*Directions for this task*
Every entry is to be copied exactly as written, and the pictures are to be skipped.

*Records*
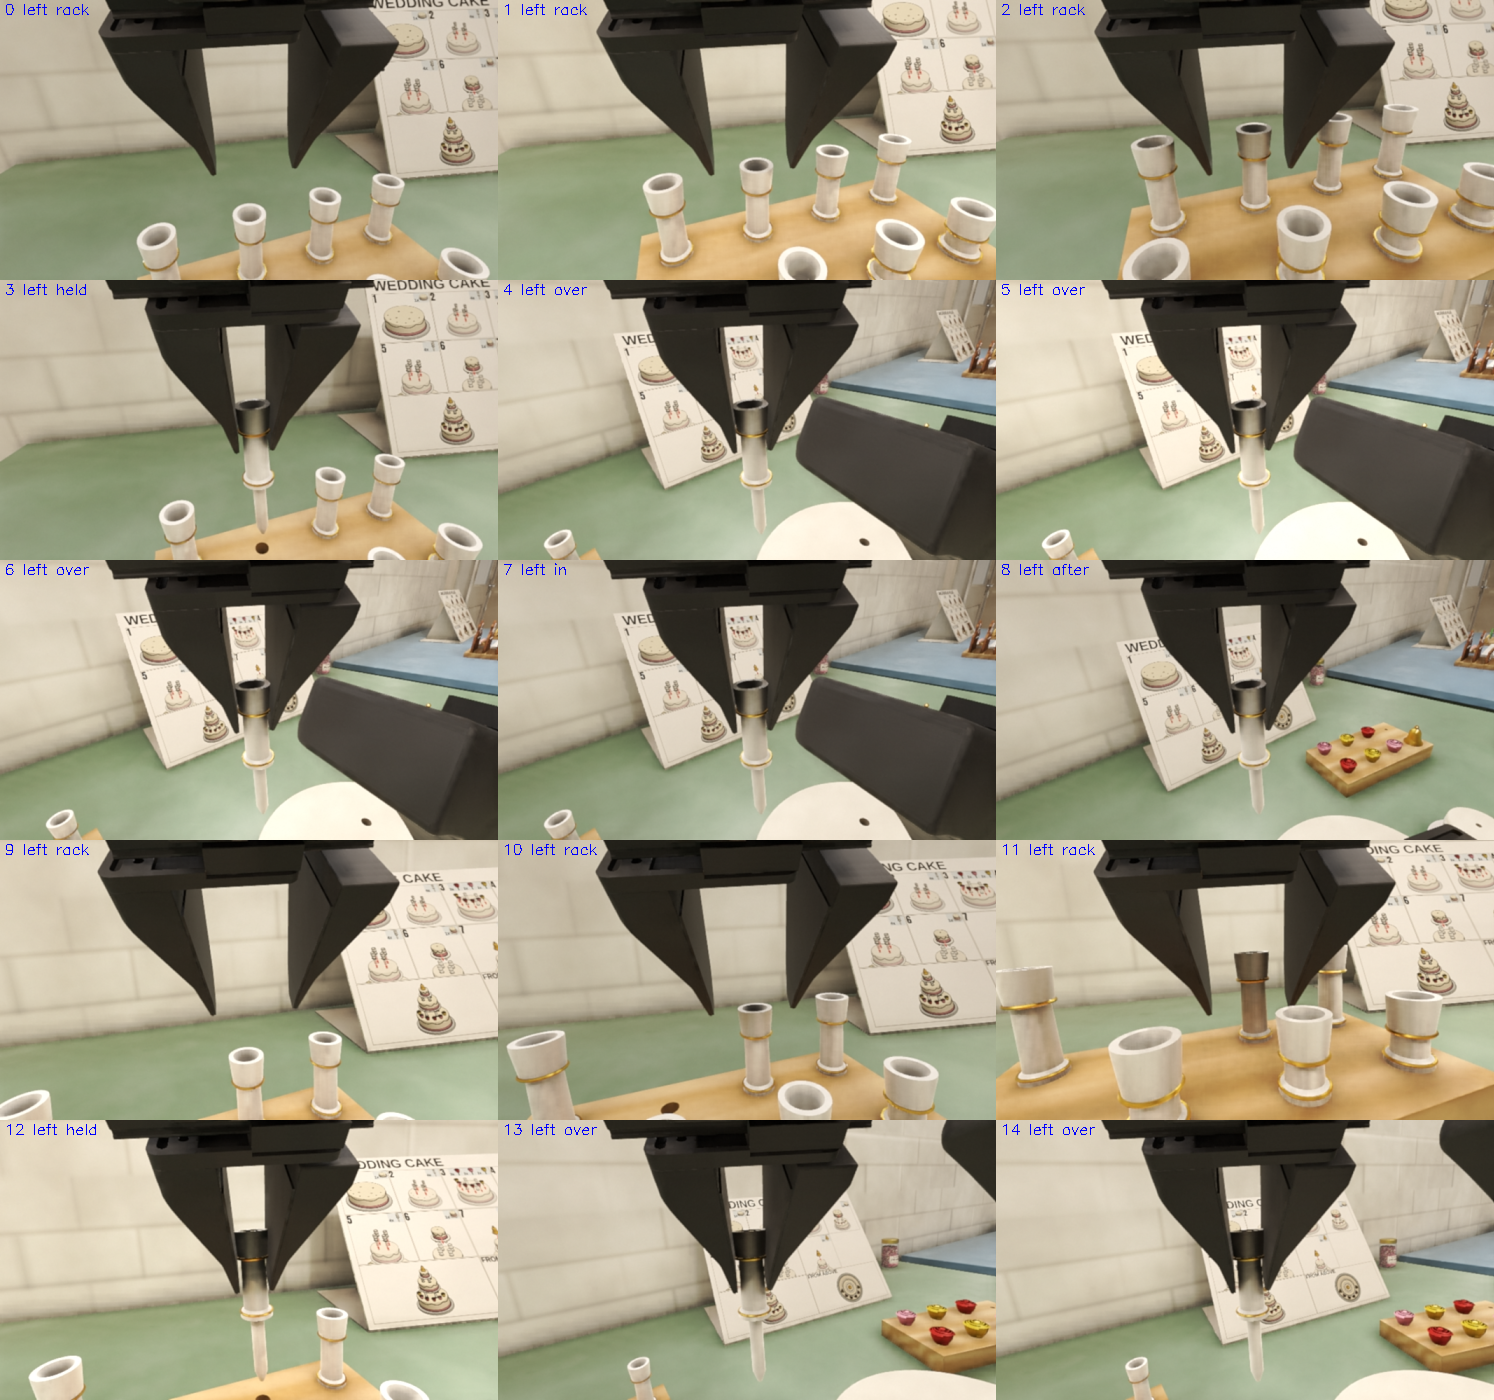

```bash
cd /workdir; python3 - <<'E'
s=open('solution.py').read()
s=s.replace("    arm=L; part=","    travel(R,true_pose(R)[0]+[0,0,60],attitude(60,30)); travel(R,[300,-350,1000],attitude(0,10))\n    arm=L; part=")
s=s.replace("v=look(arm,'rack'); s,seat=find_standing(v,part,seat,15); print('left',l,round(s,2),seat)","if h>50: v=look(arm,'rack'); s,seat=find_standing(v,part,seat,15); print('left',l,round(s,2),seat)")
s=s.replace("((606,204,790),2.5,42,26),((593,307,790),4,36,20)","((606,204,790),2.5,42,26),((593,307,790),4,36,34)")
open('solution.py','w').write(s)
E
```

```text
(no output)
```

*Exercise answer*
```bash
cd /workdir; python3 - <<'E'
s=open('solution.py').read()
s=s.replace("    arm=L; part=","    travel(R,true_pose(R)[0]+[0,0,60],attitude(60,30)); travel(R,[300,-350,1000],attitude(0,10))\n    arm=L; part=")
s=s.replace("v=look(arm,'rack'); s,seat=find_standing(v,part,seat,15); print('left',l,round(s,2),seat)","if h>50: v=look(arm,'rack'); s,seat=find_standing(v,part,seat,15); print('left',l,round(s,2),seat)")
s=s.replace("((606,204,790),2.5,42,26),((593,307,790),4,36,20)","((606,204,790),2.5,42,26),((593,307,790),4,36,34)")
open('solution.py','w').write(s)
E
```

```text
(no output)
```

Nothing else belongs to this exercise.